Results were similar for hypoglycemic reference values compared with GW2B values obtained during the IV insulin test and those obtained at other times (Table 1). Among 45 subjects undergoing the IV insulin test, the reference glucose nadir was ≤60 mg/dL in 34 subjects wearing 48 GW2Bs during the test. Of these, the GW2B nadir was also ≤60 mg/dL for 12 (25%) cases, 61–80 mg/dL for 27 (56%), 81–100 mg/dL for 8 (17%), and >100 mg/dL for 1 (2%). Among the 11 subjects wearing 16 GW2Bs in whom the reference glucose nadir was >60 mg/dL, the GW2B nadir was ≤60 mg/dL in 1 of the 16 (6%).
For a hypoglycemia alarm setting of 60 mg/dL, GW2B sensitivity for detection of an actual serum glucose level ≤60 mg/dL (based on the reference glucose value) would be 23%; 51% of alarms would be false. The reference glucose was >80 mg/dL for 18% of these GW2B alarms ≤60 mg/dL. As can be seen in Table 2, greater sensitivity for detecting a true glucose value ≤60 mg/dL would be achieved by raising the alarm setting, but this is at the expense of progressively higher false alarm rates.
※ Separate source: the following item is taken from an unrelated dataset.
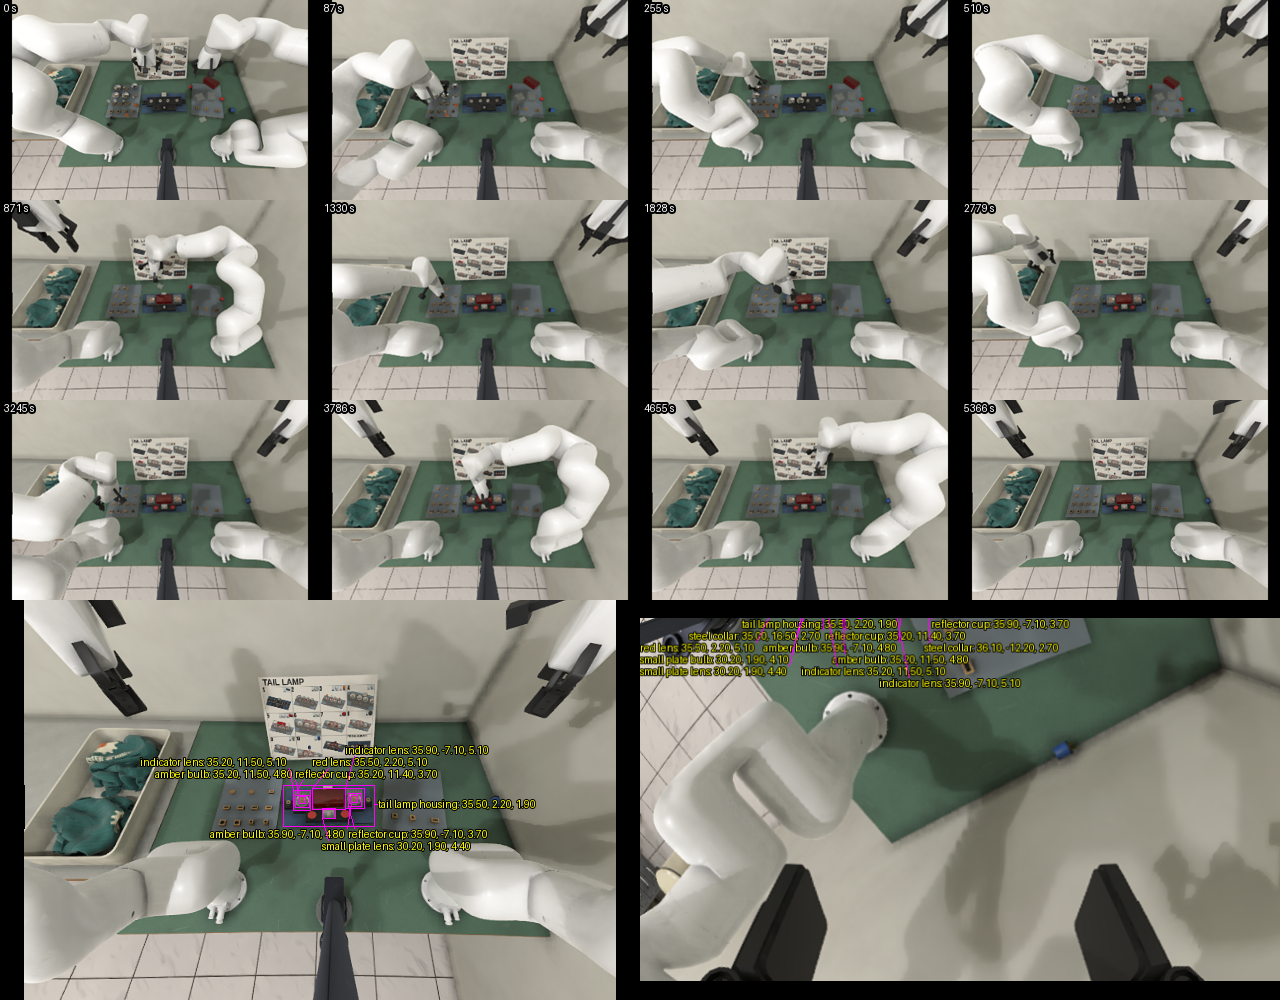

During overnight monitoring (11:00 PM to 6:00 AM), the GW2B reported 21 hypoglycemic episodes occurring in 16 subjects. A reference glucose value was obtained during 18 of the episodes. Hypoglycemia (reference value ≤60 mg/dL) was confirmed in 10 (56%) of the 18 episodes. In the 8 non-confirmed episodes, the lowest reference glucose value ranged between 75–108 mg/dL.
CGMS
The reference glucose was ≤60 mg/dL for 401 of the 6,778 CGMS-reference glucose paired values. For the 401 reference glucose values ≤60 mg/dL, the median absolute difference of the CGMS values was 19 mg/dL; 42% of sensor values were within 15 mg/dL of the reference value. There were 356 CGMS-reference glucose pairs from original CGMS sensors and 45 pairs from modified sensors. The median absolute difference was 20 mg/dL for the original sensors compared with 15 mg/dL for the original sensors (p=0.09).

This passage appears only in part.